До боли не хотелось бросать уютный уголок. Даже уже в мыслях пожалел, что не зашился с начала войны, как короед, в дерево. Но перед глазами вставали немые, замученные люди, и он невольно потянулся к немецкому оружию, словно в нем нашел защиту от видения.
«Тьфу! — каким нежным стал. Наверное, о всяких там нервах не врут врачи».
— Ты мне с оружием не шути!
Посмотрел Карп на испуганное обвислое лицо отца, прищурился:
— Страшно умирать?
— Если бы имел три головы, не страшно было бы.
— Это только змеи бывают трехголовыми, — бросил, лишь бы что-нибудь сказать.
Но эти слова передернули Варчука и породили глухую неприязнь к сыну. Так как не раз приходилось Сафрону слышать, что люди обзывали его этим прозвищем.
«Наплевать, пусть что хотят говорят, лишь бы он пожил в свою волю. Больше мне ничего не надо на свете. После меня пусть сама земля кверху перекинется».
В холодную ночь добрался молодой Варчук в неспокойный голый лес и почему-то облегченно вздохнул, когда вошел в Куцый яр. Вокруг горбатились тени, и Карп, сам того не замечая, также сгорбился, выискивая глазами тени с националистического «провода».
Вот и тот большак, от которой развилкой бросились врассыпную две узкие, притрушенные листьям дороги. Это сухое листья теперь шумело, как водопад, белыми уголками обжигало ноги, и Карп старался стать на те участочки оголенной земли, которые не несли на себе ни одного живого следа.
Что-то закачалось впереди. Карп, срывая с шеи автомат, прыгнул под защиту дерева.
На дороге четче очертились две фигуры в немецкой форме. «Засада, — мелькнула мысль. — Я вам засяду» — люто прислонил автомат к плечу. Но сразу же опомнился. Гляди, за какого-то здохлячего фрица свои же братики найдут на краю света и, как подсолнуху, голову скрутят.
Бесшумно, съежившись, метнулся назад, и тотчас, как насмешка, прозвучали хриплые слова:
— Слава Украине, героям слава!
Карп невольно подтянулся и, пригибаясь, закосолапил на большак.
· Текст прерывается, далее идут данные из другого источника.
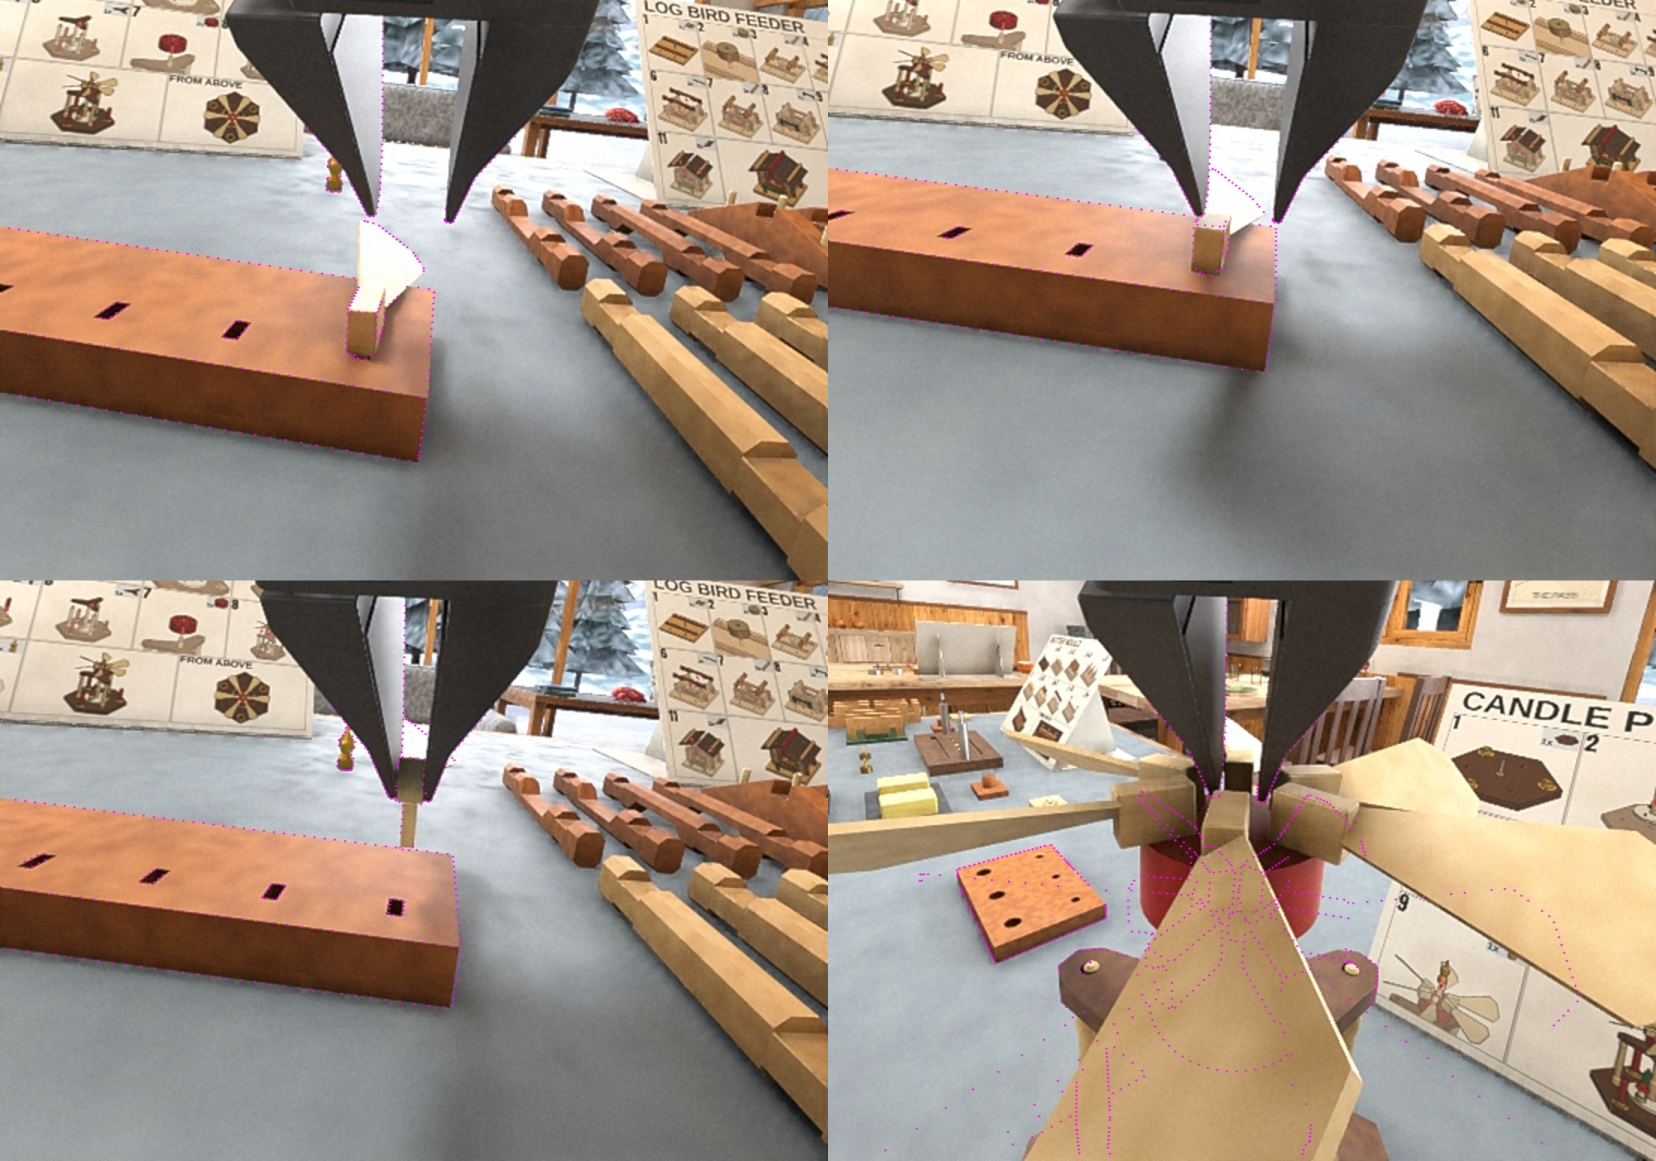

Навстречу ему в сопровождении охранника шел сам заместитель окружного проводника. На нем была немецкая шинель синего цвета, высокие немецкие сапоги и эсэсовская фуражка.
«Хоть бы хваленую мазепинку с вилами [129] надел». — Вытянувшись, пытливо осматривал дородную фигуру. И вдруг повеселел: «Значит, это только игра в ссору»…
129
Трезубцем.
Все было так, как он и думал.
На следующий день, только начало светать, Сафрон Варчук запряг вороных и, выбирая такую минуту, чтобы его не видела жена, понес впереди себя к бричке кадку с медом. Однако не устерегся: только ухватился за железные перила, как с порога неприветливо отозвалась Аграфена:
— Куда же ты мед повез? Снова пьянствовать? Распустился хуже всякого…
— Цыц! Не твое бабье дело! А то я тебе так распущусь, лишь бы до вечера выжила! — страшно завертел глазами и стегнула лошадей батогом. «Ич, проклятая баба, все тебе до крошечки увидит. И выдумал бог такое ведьмовское зелье. Тьфу!» — скосил глазами и впопыхах, будто бросая хлеб в рот, перекрестился.